People who are supposed to be comrades in arms, striving and pulling together to accomplish a common mission, act and behave like competitors and adversaries. They hardly convene to craft strategies geared towards solving common problems of instructional practice. There are no swapping notes, no sharing of experiences, and no peer support or team teaching.
They come to schools as individual performers who happen to be sharing a common building. Even practitioners who are wrestling the same subject work independently. This happens when everyone has a sense of adequacy, which poses a serious stumbling block to curiosity and discovery. A sense of adequacy disguises and clouds people’s vulnerabilities and blind spots. Lack of cross-fertilisation of ideas leads to limited or no dynamism.
Classroom practitioners become content with doing more of the same year in and out. Old ideas and approaches are rehearsed and repeated with monotonous regularity. Problems and baggage are carried over from one academic year to the other. Stagnancy becomes the order of the day. Students stand to lose in this kind of professional setting. When teachers work as stand-alone entities, they deprive students of diverse perspectives. Exposure to different teachers offers a rich and thrilling learning experience.
Consequently, a school that works in silos can hardly achieve its mission of improving student learning outcomes. Team teaching, especially in under-resourced schools, is not an option but a matter of life and death. Here is why peer support in schools is a necessity rather than a luxury. Gone are the days when schools were sufficiently funded. Every public school is running on a shoestring budget. Schools are not only facing an acute shortage of critical teaching and learning inputs, but also a drought of ongoing professional development. This means the teaching profession is at risk of getting rusty when there are no workshops and seminars. Schools should therefore rely on their own internal strength to remain pedagogically relevant.
Harnessing and pooling together limited resources is a survival strategy which all schools should embrace if they are to thrive and prosper. Schools should normalise peer support, which entails planning together and sharing best practices. Mini 20-30-minute workshops could be arranged at break time to address matters of instructional practice. The advantages of such workshops are that they are focused, less laborious, and free of charge. The frequency with which such workshops are held can revive a spirit of collegiality and togetherness while profoundly impacting learning outcomes. Students should not be left behind in the quest for more and better learning outcomes. Involving them actively in the teaching and learning process is a recognition of their inbuilt power as a learning resource.

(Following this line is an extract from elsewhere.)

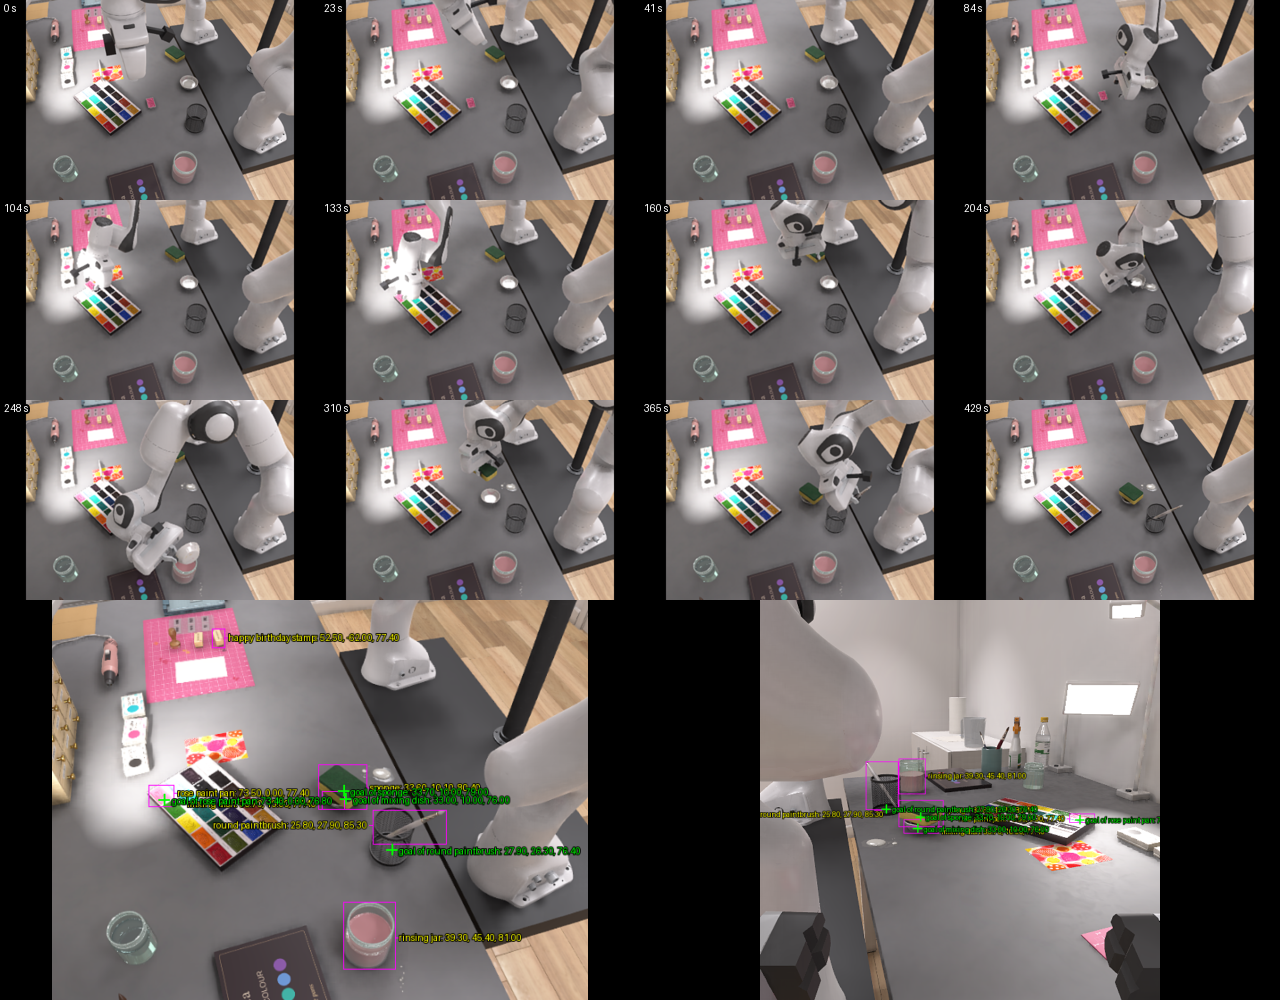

Adopting a research-based teaching method that allows students to wrestle with complex tasks at home, either individually or in groups, is a good survival strategy. Teachers should trust that throwing students into the deep end helps them to explore and discover their potential. Teachers stand to benefit from the energy and research potential of their students. Students benefit enormously from peer support. Concepts that appear difficult when taught by teachers could be taught by students with relative ease in a less exacting environment.
Teachers should accept that students are capable of cascading the material they have learned to their fellow students. Teachers who are already overwhelmed by heavy teaching loads should leverage students’ potential as a powerful resource for teaching and learning. Teaching should not be based on the solo efforts of individual actors. Rather, it should be a shared responsibility.